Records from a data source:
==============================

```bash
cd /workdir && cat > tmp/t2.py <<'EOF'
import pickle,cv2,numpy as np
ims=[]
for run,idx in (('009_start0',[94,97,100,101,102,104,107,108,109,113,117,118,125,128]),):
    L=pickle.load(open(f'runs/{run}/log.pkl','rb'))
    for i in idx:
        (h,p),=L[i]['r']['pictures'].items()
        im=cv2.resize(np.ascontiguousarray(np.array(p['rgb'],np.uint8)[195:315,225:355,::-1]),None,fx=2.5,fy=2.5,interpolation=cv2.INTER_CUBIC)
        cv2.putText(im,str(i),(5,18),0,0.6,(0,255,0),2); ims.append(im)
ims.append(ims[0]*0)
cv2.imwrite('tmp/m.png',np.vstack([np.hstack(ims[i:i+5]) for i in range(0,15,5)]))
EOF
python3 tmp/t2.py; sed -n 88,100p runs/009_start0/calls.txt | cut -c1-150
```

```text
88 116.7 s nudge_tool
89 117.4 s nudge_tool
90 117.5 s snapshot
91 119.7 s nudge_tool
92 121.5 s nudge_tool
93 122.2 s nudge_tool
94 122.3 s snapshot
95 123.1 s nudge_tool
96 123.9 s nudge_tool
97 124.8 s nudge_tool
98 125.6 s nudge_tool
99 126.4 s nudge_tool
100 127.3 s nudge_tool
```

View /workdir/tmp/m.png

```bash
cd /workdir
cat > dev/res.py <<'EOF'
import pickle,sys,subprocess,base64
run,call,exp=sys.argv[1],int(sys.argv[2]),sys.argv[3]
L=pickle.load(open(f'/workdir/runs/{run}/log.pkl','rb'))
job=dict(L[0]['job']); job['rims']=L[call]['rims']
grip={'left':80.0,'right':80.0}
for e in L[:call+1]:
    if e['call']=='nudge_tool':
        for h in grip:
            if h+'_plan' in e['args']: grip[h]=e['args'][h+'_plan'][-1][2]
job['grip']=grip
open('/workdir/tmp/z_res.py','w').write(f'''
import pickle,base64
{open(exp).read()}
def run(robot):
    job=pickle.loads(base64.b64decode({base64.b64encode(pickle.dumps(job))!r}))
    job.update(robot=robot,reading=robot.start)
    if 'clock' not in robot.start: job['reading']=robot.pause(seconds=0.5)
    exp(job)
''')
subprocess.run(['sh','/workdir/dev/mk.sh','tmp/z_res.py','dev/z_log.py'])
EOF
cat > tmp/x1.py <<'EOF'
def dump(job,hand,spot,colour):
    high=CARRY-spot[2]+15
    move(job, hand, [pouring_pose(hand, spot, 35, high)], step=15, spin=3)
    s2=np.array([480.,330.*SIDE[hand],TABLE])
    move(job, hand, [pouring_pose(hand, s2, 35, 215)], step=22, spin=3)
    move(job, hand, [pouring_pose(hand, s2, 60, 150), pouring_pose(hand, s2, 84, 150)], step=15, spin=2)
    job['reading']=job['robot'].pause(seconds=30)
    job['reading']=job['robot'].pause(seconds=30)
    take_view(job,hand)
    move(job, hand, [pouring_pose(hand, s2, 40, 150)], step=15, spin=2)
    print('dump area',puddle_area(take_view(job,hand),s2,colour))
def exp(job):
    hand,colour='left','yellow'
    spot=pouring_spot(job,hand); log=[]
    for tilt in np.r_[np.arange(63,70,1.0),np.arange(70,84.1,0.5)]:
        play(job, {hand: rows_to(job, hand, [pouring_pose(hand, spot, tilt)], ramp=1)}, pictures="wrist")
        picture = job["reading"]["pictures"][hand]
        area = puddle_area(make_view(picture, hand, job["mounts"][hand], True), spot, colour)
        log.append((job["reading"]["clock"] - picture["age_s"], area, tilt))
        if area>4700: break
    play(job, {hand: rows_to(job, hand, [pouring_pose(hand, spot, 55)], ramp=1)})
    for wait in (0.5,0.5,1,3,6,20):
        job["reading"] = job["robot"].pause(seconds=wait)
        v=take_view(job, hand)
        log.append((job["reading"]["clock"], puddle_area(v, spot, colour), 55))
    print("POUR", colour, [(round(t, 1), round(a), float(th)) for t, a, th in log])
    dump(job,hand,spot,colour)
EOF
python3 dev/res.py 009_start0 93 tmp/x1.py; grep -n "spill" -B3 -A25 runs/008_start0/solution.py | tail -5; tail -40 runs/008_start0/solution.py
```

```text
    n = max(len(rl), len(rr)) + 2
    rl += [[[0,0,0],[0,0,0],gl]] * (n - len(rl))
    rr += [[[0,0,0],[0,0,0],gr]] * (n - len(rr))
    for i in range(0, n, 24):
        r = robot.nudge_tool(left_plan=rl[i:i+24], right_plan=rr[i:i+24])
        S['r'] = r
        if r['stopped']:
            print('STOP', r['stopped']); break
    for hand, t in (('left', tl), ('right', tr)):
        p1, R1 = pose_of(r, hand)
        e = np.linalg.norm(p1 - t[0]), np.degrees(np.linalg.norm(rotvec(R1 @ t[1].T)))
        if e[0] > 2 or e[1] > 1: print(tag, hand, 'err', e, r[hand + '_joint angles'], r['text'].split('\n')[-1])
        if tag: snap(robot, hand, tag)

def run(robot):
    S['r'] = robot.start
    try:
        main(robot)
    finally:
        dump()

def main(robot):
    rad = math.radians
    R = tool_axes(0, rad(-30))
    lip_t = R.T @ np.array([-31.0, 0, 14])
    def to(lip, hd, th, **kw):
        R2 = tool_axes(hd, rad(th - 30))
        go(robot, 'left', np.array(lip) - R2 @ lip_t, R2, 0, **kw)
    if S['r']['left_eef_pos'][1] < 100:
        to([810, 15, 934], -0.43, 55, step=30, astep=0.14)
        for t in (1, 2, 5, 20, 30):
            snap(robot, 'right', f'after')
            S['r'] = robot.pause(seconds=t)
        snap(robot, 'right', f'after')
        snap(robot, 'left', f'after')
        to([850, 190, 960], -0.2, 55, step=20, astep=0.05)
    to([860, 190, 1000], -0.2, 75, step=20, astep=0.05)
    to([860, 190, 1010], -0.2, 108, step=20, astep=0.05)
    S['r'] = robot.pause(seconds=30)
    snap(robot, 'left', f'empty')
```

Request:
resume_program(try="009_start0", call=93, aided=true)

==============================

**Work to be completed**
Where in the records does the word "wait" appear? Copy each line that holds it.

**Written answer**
    for wait in (0.5,0.5,1,3,6,20):
        job["reading"] = job["robot"].pause(seconds=wait)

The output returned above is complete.